Alas, the snake doesn’t show up until halfway through the movie, during which time Sarone gets crazier and crazier, and Cale lapses into a coma after being stung by a deadly giant wasp while scuba diving. It must have been one of those Amazonian oxygen tank wasps. That kind of thing will happen in the tropics. Anyhow, Sarone saves Cale using the hoariest trick in the book, ye olde ballpoint pen tracheotomy, and Cale spends the rest of the cruise safely ensconced in his cabin, comatose, like the audience.
Meanwhile, creepy old Sarone is left to villainize the ship in the absence of the anaconda. With his mumbly, vaguely latin accent and constant leer, Voight really gives Sarone his all, endangering the very rain forest with his campy, Brando-esque scenery chewing. It is clear that Sarone is supposed to out-Ahab Ahab with his ophidian obsession (I especially enjoyed his cooing over the \\leedle bebby snakes\\ that rained down in the boat after he blew up their nest). What isn’t exactly clear is why Sarone wants to catch the giant anaconda, except that it’s worth a lot of money, which isn’t really very obsessive or Ahabby, but he was once bitten by a big snake (he was no doubt asking for it), and that’s as close to an explanation of motive as *Anaconda* will get. Sarone recruits Gary, the dumb surfer dude, and together they commandeer the boat and go serpent fishing, which is only a good idea because it finally gets the snake into the movie, which will inevitably be followed by the shrinking of the cast.
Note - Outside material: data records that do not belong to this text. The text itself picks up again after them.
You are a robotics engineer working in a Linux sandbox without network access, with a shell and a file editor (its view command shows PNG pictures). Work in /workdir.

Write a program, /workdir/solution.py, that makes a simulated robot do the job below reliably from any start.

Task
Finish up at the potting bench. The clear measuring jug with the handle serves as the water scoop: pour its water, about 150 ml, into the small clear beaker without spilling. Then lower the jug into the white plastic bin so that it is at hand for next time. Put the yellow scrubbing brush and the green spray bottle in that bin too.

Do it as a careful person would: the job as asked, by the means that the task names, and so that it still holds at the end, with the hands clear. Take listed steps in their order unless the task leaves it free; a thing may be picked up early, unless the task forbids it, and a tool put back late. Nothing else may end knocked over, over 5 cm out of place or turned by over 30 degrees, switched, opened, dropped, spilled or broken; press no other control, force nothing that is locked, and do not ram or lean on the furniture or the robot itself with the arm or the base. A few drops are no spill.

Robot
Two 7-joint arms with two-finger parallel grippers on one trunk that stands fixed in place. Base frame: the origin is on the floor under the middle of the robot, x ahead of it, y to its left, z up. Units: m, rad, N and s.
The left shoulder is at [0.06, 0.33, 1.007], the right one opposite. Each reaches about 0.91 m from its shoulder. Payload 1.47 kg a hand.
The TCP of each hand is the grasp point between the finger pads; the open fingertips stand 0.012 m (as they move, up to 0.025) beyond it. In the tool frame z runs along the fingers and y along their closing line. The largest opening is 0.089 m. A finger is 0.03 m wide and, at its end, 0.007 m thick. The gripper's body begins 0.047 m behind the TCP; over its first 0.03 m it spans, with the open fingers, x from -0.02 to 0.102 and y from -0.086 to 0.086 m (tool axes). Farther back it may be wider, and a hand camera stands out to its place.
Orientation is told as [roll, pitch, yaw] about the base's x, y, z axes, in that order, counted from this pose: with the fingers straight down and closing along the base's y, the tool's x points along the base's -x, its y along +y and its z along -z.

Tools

Meanwhile, the snake, now that it has found the floating buffet, is ready to exploit all the various mishaps that force the clumsy shipmates into the water (even though this 40 foot snake is much bigger than the boat and unlike, say, Bruce the shark, can actually climb aboard any time it feels like a light snack). The embattled fictional filmmakers must now contend with a kooky poacher and a bloodthirsty snake, and *Anaconda* finally gets underway, providing about ten minutes worth of excitement. *Anaconda* doesn’t do anything particularly innovative or original (although the snake esophagus-eye view of a victim being swallowed isn’t bad), but the action gets fast and bloody in its predictable way. And if you’re cheering for the snake, like I was, there’s some inherent tension in knowing things will go badly, like they always do in the human versus giant reptile genre.
There are actually two snakes in *Anaconda*, an animatronic snake and a CGI snake. The animatronic snake is extremely convincing, with glowing red LED eyes and a pink, fleshy, fangy mouth. The computer graphic snake is phony and cartoonish as it climbs trees, rears out of the water and lunges at its prey, coiling itself like a wayward garden hose, twirling and crushing its hapless victim, who cannot scream as his eyeballs pop out ("When you can’t breathe, you can’t scream" promises the ad copy for *Anaconda*, echoing *Alien*’s "In space, no-one can hear you scream." Obviously, the ultimate nightmare for the Hollywood ad copy writer is being rendered mute, although the rest of us would consider not being able to vocalize the least of our worries as we’re being crushed to death). The snake itself screams an eerie, Godzilla sort of screech as it lunges at its lunch, so there is no shortage of screaming in *Anaconda*, if you go in for that sort of thing.
The best thing about *Anaconda* is that it, unlike the snake, is short. This is an Etch-A-Sketch movie -- shake your head and it completely disappears from your memory.